0
$\begingroup$

a.) How many orthonormal eigenvector bases does a symmetric $n$ x $n$ matrix have? Now let $A=\pmatrix{a&b\\c&d}$, write down necessary and sufficient conditions on the entries a, b, c, d that ensures that A has only real eigenvalues.

b.) Let $A^T =-A$ be a real, skew-symmetric $n$ x $n$ matrix. Prove that the only possible real eigenvalue of A is $\lambda = 0$?

Answer for a:

If all eigenvalues are distinct there are $2^n$ different bases. If the eigen values are repeated there are infinitely many.
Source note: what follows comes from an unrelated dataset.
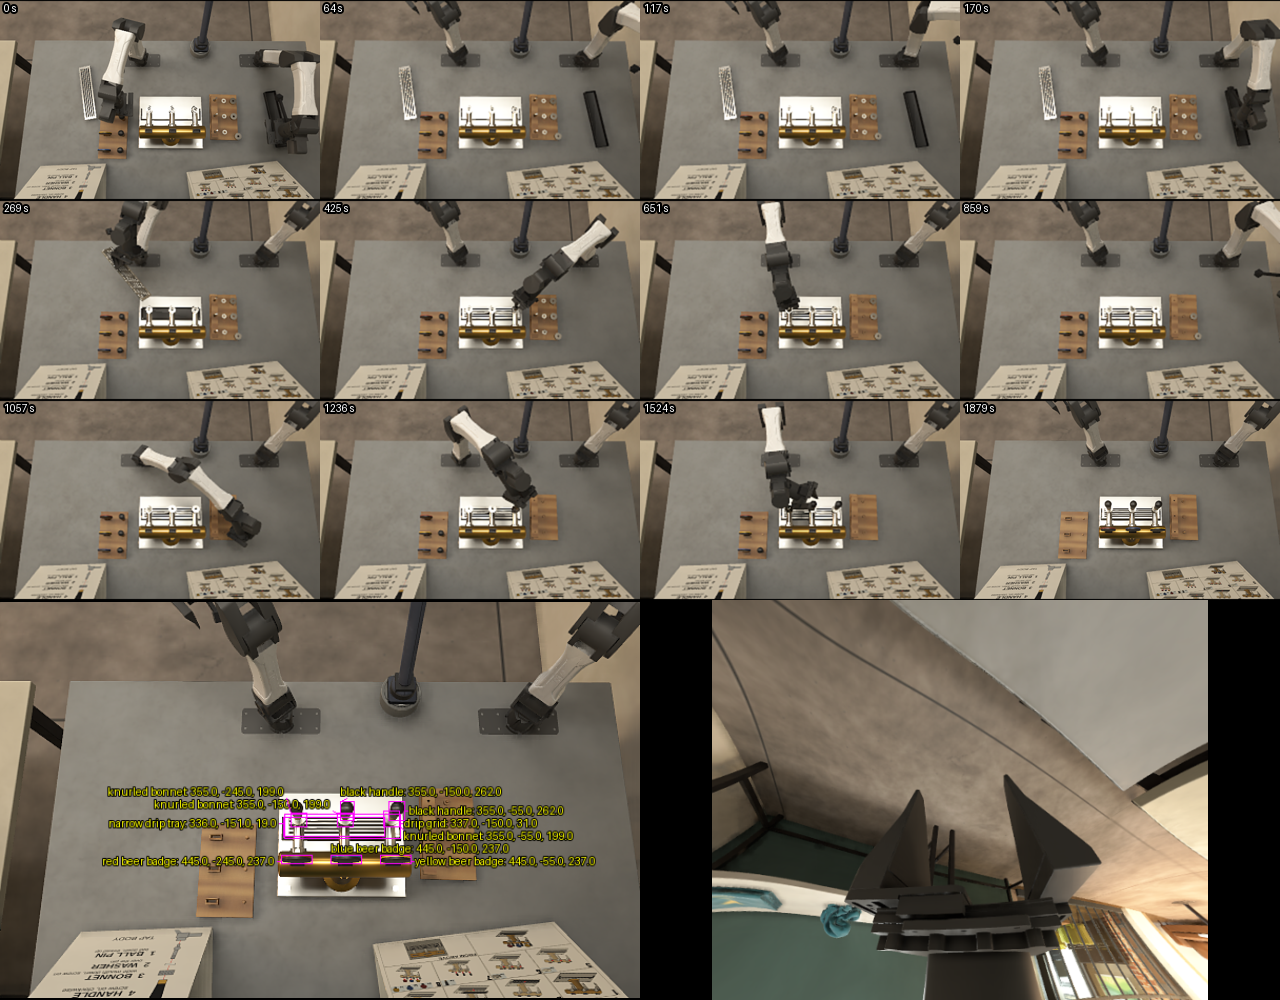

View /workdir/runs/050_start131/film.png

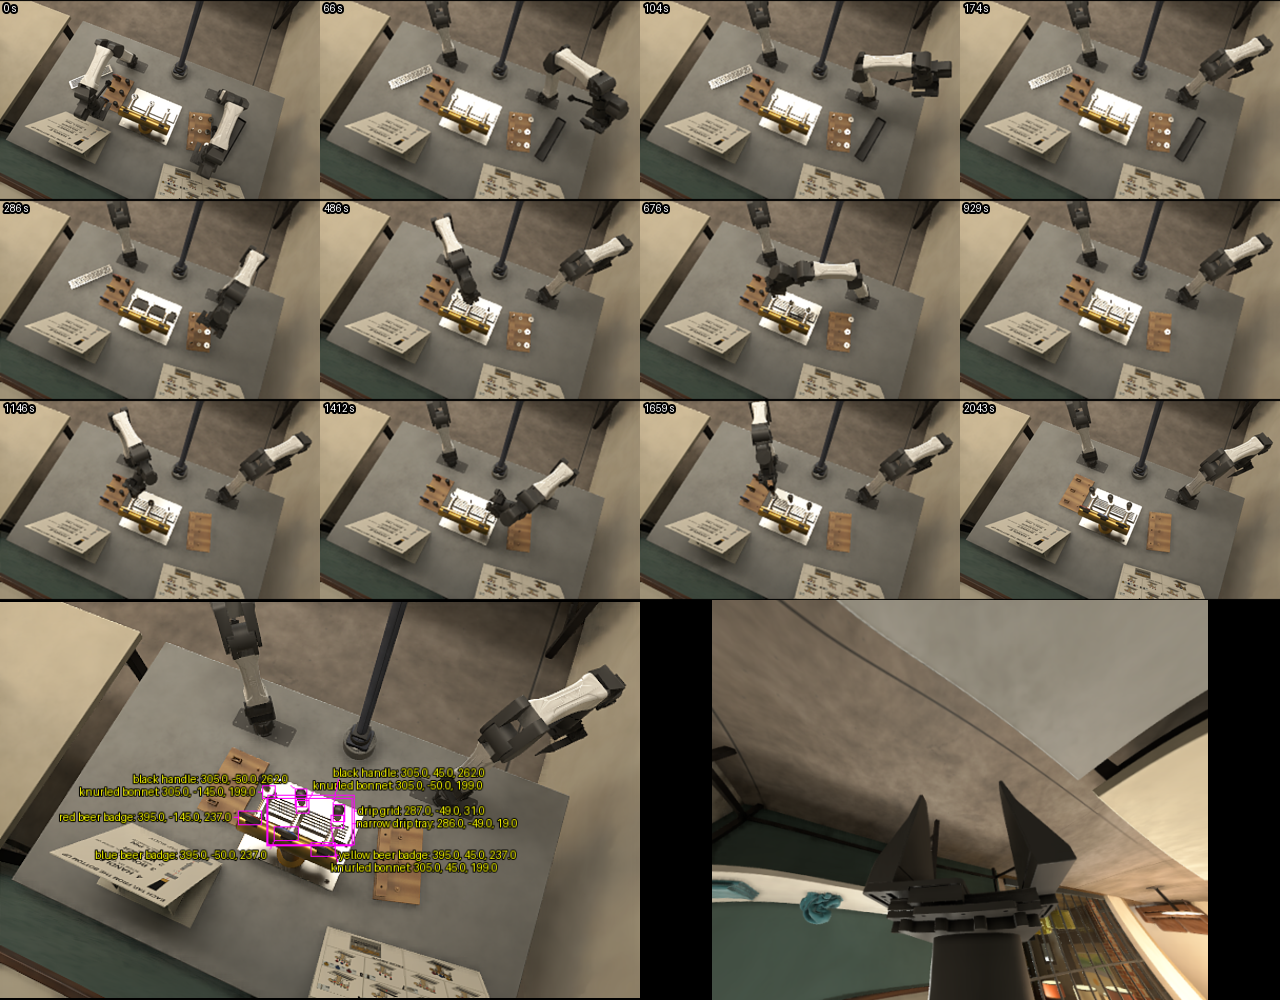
How did they get that? Lets say I have a $2$ x $2$ matrix and it has distinct eigenvalues (lets say 1 and 2 are the eigenvalues) wouldn't the eigenvectors be equal to the amount of eigenvalues, so in this case it will equal 2? But the answer says it equals 4?

  • 0
    @GerryMyerson thank you very much for clearing that up for me.2012-11-16

1 Answers 1

1

Let's say a symmetric matrix $A \in \mathbb R^{2 \times 2}$ has distinct eigenvalues $\lambda_1$ and $\lambda_2$, and assume $\{v_1,v_2\}$ is a corresponding orthonormal basis of eigenvectors for $\mathbb R^2$. Then the following are also orthonormal eigenbases of $\mathbb R^2$: $\{ v_1,-v_2 \},\{ -v_1,v_2\},\{-v_1,-v_2\}$.

For part b): suppose $A \in \mathbb R^{n \times n}$ is skew-symmetric and $\lambda \in \mathbb R$ is an eigenvalue of $A$ with corresponding (nonzero) eigenvector $x$. Then

\begin{align*} \langle Ax,x \rangle &= \langle \lambda x, x \rangle \\ &= \lambda \|x\|_2^2. \end{align*}

On the other hand, \begin{align*} \langle Ax,x \rangle &= \langle x, A^T x \rangle \\ &= \langle x, -Ax \rangle \\ &= \langle x, -\lambda x \rangle \\ &= -\lambda \|x\|_2^2. \end{align*} It follows that $\lambda = -\lambda$, which implies that $\lambda = 0$.